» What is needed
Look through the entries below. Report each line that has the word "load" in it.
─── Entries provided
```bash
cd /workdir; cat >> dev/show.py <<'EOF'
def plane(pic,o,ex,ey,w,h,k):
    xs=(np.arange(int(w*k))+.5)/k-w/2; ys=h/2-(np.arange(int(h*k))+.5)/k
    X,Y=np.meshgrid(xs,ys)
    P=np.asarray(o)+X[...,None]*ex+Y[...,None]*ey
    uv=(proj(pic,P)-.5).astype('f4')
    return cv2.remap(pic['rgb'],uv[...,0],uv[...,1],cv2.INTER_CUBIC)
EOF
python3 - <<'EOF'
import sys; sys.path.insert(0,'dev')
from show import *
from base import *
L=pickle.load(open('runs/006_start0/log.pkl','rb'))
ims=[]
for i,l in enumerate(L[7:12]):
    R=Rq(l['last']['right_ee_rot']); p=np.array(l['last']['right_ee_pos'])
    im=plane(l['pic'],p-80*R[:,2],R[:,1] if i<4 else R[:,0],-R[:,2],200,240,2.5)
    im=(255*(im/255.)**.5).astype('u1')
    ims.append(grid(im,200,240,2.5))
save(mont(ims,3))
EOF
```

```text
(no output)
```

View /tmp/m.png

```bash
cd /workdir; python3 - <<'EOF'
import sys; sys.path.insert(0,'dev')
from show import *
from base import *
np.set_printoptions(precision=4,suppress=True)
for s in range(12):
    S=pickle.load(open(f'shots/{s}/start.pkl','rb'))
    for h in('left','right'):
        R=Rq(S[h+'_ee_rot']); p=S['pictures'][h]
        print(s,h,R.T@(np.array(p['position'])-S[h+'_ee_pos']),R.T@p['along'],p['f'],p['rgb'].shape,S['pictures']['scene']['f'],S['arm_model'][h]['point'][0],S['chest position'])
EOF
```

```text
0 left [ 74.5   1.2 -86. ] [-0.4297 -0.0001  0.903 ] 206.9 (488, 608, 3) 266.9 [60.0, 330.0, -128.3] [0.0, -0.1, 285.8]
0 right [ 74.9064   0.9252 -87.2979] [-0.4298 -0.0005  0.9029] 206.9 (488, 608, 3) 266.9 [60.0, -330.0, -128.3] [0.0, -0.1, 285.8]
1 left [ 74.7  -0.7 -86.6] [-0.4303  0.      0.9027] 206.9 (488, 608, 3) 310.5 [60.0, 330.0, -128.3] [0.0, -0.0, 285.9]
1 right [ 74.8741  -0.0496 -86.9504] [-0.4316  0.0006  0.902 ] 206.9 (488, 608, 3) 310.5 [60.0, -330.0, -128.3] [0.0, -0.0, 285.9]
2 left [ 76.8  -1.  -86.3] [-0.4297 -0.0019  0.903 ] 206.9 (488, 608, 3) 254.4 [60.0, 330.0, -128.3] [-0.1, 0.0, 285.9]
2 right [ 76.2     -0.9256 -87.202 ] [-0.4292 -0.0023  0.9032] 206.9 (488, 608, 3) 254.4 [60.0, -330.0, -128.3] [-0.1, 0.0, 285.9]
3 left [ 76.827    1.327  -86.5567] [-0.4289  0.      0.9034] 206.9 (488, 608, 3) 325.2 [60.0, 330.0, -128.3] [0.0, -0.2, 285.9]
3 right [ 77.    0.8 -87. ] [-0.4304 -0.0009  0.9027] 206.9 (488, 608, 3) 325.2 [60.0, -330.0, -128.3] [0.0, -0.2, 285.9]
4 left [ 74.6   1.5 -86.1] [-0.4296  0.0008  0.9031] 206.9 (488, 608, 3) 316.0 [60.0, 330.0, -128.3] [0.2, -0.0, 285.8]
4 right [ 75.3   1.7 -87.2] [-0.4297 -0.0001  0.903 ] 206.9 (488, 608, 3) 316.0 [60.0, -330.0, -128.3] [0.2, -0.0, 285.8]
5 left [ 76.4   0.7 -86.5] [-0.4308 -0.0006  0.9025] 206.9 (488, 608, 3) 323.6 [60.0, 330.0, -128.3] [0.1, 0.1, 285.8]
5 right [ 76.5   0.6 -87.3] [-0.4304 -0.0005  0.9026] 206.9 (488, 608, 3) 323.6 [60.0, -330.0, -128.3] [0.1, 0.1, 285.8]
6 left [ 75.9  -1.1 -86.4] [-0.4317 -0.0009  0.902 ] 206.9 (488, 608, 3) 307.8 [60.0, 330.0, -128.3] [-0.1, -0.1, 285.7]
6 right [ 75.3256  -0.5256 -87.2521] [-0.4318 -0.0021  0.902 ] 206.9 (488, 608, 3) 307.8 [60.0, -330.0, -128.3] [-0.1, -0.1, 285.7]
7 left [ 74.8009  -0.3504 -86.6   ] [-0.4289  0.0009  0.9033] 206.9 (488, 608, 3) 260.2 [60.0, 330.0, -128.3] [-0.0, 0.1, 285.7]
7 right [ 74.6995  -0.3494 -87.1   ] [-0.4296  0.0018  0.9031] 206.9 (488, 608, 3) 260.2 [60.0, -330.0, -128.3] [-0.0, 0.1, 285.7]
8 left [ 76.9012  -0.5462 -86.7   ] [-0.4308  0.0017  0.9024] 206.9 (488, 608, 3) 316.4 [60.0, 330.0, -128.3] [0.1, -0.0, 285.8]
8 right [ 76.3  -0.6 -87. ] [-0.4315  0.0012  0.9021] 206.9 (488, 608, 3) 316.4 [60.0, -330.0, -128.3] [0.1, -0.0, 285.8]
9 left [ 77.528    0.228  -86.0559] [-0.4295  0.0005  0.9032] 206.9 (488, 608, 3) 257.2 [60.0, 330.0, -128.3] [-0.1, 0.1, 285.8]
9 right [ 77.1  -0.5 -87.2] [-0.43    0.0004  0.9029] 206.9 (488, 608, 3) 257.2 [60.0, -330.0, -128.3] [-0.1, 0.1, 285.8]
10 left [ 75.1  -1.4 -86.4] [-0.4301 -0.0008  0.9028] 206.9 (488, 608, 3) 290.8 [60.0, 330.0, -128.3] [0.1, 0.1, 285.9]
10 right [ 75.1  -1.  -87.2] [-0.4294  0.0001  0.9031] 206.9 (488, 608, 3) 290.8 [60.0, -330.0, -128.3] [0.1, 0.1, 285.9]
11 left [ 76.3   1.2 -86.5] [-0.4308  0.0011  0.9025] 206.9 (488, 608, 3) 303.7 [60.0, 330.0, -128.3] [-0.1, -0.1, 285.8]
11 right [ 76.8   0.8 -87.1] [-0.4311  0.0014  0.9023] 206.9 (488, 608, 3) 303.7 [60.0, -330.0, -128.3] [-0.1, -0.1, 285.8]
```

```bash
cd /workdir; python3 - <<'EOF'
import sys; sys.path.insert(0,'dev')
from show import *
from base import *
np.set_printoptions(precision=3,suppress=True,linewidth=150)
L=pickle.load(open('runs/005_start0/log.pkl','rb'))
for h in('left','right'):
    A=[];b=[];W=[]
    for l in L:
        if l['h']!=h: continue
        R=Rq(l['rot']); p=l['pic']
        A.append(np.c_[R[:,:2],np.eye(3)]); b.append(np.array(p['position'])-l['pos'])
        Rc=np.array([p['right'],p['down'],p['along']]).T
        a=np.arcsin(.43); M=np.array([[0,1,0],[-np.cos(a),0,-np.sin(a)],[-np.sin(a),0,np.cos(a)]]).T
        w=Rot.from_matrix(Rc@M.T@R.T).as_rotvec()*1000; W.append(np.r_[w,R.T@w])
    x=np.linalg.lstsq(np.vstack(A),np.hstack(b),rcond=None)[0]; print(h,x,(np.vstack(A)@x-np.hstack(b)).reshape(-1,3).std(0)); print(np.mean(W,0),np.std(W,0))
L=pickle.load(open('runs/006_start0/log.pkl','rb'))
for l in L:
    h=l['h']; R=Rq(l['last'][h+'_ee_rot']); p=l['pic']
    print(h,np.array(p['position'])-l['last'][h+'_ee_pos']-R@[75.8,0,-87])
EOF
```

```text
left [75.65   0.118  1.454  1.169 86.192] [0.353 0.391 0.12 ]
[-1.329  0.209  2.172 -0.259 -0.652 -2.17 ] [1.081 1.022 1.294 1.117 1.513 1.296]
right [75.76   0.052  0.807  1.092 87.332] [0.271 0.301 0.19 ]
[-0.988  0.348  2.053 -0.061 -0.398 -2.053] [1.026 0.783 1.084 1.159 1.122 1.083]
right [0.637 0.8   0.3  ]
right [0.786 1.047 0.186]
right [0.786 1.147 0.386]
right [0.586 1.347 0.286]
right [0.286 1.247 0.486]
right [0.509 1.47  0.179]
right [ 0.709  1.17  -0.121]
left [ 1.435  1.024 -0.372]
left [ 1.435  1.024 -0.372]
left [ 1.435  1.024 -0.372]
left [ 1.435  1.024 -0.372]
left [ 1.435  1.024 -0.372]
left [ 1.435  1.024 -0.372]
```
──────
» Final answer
L=pickle.load(open('runs/006_start0/log.pkl','rb'))
    S=pickle.load(open(f'shots/{s}/start.pkl','rb'))
L=pickle.load(open('runs/005_start0/log.pkl','rb'))
L=pickle.load(open('runs/006_start0/log.pkl','rb'))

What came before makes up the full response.